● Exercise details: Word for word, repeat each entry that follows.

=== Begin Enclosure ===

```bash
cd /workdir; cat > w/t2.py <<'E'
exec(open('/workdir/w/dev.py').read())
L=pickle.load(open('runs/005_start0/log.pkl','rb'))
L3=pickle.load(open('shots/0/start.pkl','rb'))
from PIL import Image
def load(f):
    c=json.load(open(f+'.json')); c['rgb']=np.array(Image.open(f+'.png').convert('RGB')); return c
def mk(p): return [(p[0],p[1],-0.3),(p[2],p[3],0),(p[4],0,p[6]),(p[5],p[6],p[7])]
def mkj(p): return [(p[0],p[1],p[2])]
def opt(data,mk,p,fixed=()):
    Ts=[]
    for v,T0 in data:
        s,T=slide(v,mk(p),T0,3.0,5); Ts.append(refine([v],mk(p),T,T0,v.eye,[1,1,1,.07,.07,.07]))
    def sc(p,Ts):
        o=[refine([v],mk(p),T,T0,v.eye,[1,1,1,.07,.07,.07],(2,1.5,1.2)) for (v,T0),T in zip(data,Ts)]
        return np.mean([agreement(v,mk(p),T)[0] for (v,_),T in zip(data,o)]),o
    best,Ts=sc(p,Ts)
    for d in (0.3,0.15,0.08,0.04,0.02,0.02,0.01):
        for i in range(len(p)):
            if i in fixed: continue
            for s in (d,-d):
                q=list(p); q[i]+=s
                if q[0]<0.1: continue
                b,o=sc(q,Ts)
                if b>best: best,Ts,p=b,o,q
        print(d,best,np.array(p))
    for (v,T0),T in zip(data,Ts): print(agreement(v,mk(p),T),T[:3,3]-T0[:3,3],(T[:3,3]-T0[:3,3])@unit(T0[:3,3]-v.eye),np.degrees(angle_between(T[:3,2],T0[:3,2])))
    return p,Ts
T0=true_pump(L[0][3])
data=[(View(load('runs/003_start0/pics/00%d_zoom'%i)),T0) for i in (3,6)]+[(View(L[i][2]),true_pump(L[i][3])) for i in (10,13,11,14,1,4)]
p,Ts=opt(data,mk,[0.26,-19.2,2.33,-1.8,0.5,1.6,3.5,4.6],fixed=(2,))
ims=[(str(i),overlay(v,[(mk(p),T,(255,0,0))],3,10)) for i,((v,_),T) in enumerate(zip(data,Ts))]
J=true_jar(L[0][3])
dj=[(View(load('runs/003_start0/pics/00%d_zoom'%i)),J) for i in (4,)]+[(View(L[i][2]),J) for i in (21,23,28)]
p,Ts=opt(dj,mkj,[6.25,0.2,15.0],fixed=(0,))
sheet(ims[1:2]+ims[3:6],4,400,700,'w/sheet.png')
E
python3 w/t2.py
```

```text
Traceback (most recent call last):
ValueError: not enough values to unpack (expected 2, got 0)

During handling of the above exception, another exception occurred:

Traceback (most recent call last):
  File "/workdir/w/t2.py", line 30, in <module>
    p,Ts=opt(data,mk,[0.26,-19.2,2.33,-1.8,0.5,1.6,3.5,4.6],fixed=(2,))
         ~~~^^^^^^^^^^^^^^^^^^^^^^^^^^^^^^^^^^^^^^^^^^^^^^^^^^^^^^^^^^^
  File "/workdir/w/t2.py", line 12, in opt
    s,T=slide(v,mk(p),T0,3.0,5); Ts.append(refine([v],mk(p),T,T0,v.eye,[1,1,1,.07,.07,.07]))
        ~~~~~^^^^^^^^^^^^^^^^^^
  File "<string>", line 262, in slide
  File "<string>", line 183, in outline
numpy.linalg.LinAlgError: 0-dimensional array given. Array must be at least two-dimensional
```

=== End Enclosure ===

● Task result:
```bash
cd /workdir; cat > w/t2.py <<'E'
exec(open('/workdir/w/dev.py').read())
L=pickle.load(open('runs/005_start0/log.pkl','rb'))
L3=pickle.load(open('shots/0/start.pkl','rb'))
from PIL import Image
def load(f):
    c=json.load(open(f+'.json')); c['rgb']=np.array(Image.open(f+'.png').convert('RGB')); return c
def mk(p): return [(p[0],p[1],-0.3),(p[2],p[3],0),(p[4],0,p[6]),(p[5],p[6],p[7])]
def mkj(p): return [(p[0],p[1],p[2])]
def opt(data,mk,p,fixed=()):
    Ts=[]
    for v,T0 in data:
        s,T=slide(v,mk(p),T0,3.0,5); Ts.append(refine([v],mk(p),T,T0,v.eye,[1,1,1,.07,.07,.07]))
    def sc(p,Ts):
        o=[refine([v],mk(p),T,T0,v.eye,[1,1,1,.07,.07,.07],(2,1.5,1.2)) for (v,T0),T in zip(data,Ts)]
        return np.mean([agreement(v,mk(p),T)[0] for (v,_),T in zip(data,o)]),o
    best,Ts=sc(p,Ts)
    for d in (0.3,0.15,0.08,0.04,0.02,0.02,0.01):
        for i in range(len(p)):
            if i in fixed: continue
            for s in (d,-d):
                q=list(p); q[i]+=s
                if q[0]<0.1: continue
                b,o=sc(q,Ts)
                if b>best: best,Ts,p=b,o,q
        print(d,best,np.array(p))
    for (v,T0),T in zip(data,Ts): print(agreement(v,mk(p),T),T[:3,3]-T0[:3,3],(T[:3,3]-T0[:3,3])@unit(T0[:3,3]-v.eye),np.degrees(angle_between(T[:3,2],T0[:3,2])))
    return p,Ts
T0=true_pump(L[0][3])
data=[(View(load('runs/003_start0/pics/00%d_zoom'%i)),T0) for i in (3,6)]+[(View(L[i][2]),true_pump(L[i][3])) for i in (10,13,11,14,1,4)]
p,Ts=opt(data,mk,[0.26,-19.2,2.33,-1.8,0.5,1.6,3.5,4.6],fixed=(2,))
ims=[(str(i),overlay(v,[(mk(p),T,(255,0,0))],3,10)) for i,((v,_),T) in enumerate(zip(data,Ts))]
J=true_jar(L[0][3])
dj=[(View(load('runs/003_start0/pics/00%d_zoom'%i)),J) for i in (4,)]+[(View(L[i][2]),J) for i in (21,23,28)]
p,Ts=opt(dj,mkj,[6.25,0.2,15.0],fixed=(0,))
sheet(ims[1:2]+ims[3:6],4,400,700,'w/sheet.png')
E
python3 w/t2.py
```

```text
Traceback (most recent call last):
ValueError: not enough values to unpack (expected 2, got 0)

During handling of the above exception, another exception occurred:

Traceback (most recent call last):
  File "/workdir/w/t2.py", line 30, in <module>
    p,Ts=opt(data,mk,[0.26,-19.2,2.33,-1.8,0.5,1.6,3.5,4.6],fixed=(2,))
         ~~~^^^^^^^^^^^^^^^^^^^^^^^^^^^^^^^^^^^^^^^^^^^^^^^^^^^^^^^^^^^
  File "/workdir/w/t2.py", line 12, in opt
    s,T=slide(v,mk(p),T0,3.0,5); Ts.append(refine([v],mk(p),T,T0,v.eye,[1,1,1,.07,.07,.07]))
        ~~~~~^^^^^^^^^^^^^^^^^^
  File "<string>", line 262, in slide
  File "<string>", line 183, in outline
numpy.linalg.LinAlgError: 0-dimensional array given. Array must be at least two-dimensional
```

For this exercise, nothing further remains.